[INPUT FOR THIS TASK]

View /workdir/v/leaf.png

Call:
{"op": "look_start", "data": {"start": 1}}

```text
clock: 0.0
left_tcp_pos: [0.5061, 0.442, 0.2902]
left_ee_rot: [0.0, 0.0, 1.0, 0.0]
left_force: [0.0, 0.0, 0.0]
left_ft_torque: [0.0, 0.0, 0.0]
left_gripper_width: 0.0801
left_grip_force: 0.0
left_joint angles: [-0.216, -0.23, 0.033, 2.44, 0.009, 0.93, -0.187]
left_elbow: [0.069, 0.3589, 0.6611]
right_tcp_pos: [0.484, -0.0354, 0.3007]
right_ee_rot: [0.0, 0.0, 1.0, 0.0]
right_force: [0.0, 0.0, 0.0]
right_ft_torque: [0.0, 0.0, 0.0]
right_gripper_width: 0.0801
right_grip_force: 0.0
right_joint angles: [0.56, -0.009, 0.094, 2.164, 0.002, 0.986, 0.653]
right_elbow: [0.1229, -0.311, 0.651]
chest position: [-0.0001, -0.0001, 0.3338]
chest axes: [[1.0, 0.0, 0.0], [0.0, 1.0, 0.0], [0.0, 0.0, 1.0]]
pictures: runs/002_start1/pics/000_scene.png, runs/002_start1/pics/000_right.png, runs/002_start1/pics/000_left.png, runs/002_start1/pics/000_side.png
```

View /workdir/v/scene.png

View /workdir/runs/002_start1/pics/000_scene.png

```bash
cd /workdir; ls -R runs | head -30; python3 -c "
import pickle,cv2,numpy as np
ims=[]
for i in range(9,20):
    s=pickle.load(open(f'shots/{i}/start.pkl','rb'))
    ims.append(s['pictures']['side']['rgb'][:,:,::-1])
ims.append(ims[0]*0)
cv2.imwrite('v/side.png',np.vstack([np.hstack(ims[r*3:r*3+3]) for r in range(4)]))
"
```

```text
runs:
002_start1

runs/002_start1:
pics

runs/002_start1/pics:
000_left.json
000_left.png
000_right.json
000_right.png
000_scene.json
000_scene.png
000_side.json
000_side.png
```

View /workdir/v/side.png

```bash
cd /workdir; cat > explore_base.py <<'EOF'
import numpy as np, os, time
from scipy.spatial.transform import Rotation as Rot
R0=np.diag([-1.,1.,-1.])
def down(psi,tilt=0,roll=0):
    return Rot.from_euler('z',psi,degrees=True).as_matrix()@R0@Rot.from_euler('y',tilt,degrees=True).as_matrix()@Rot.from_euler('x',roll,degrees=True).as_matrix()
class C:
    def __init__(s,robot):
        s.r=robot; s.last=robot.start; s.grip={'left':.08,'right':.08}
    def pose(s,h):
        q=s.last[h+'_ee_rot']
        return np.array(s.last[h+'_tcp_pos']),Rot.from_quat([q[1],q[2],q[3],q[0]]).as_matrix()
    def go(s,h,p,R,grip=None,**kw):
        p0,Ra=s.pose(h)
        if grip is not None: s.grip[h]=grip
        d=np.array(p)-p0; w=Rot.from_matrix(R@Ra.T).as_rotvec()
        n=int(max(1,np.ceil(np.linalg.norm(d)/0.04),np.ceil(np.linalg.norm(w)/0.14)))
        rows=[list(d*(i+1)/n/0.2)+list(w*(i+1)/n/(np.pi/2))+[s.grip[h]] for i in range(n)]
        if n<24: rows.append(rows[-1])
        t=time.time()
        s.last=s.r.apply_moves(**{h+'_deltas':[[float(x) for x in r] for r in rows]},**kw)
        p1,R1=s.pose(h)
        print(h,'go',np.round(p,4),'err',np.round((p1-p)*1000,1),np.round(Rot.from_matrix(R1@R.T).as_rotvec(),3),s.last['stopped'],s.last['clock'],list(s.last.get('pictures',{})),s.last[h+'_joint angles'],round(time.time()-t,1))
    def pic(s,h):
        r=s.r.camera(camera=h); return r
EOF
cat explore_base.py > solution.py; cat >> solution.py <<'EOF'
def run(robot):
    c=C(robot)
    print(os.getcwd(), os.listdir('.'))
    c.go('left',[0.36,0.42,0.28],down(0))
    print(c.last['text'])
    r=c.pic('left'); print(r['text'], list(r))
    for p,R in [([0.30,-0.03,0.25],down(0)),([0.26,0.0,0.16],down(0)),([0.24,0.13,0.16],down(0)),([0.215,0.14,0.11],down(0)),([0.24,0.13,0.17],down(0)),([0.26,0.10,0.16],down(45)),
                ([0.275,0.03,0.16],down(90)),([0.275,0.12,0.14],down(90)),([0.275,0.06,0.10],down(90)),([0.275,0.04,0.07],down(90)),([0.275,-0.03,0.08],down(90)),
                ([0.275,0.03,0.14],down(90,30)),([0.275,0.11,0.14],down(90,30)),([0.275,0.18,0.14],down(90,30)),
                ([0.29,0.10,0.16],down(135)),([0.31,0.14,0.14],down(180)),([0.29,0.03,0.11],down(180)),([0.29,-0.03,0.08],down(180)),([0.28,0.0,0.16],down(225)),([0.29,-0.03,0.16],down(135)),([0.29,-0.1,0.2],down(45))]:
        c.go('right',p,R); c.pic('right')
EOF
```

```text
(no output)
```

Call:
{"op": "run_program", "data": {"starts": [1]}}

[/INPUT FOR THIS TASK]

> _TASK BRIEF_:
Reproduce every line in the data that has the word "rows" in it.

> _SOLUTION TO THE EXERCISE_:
        rows=[list(d*(i+1)/n/0.2)+list(w*(i+1)/n/(np.pi/2))+[s.grip[h]] for i in range(n)]
        if n<24: rows.append(rows[-1])
        s.last=s.r.apply_moves(**{h+'_deltas':[[float(x) for x in r] for r in rows]},**kw)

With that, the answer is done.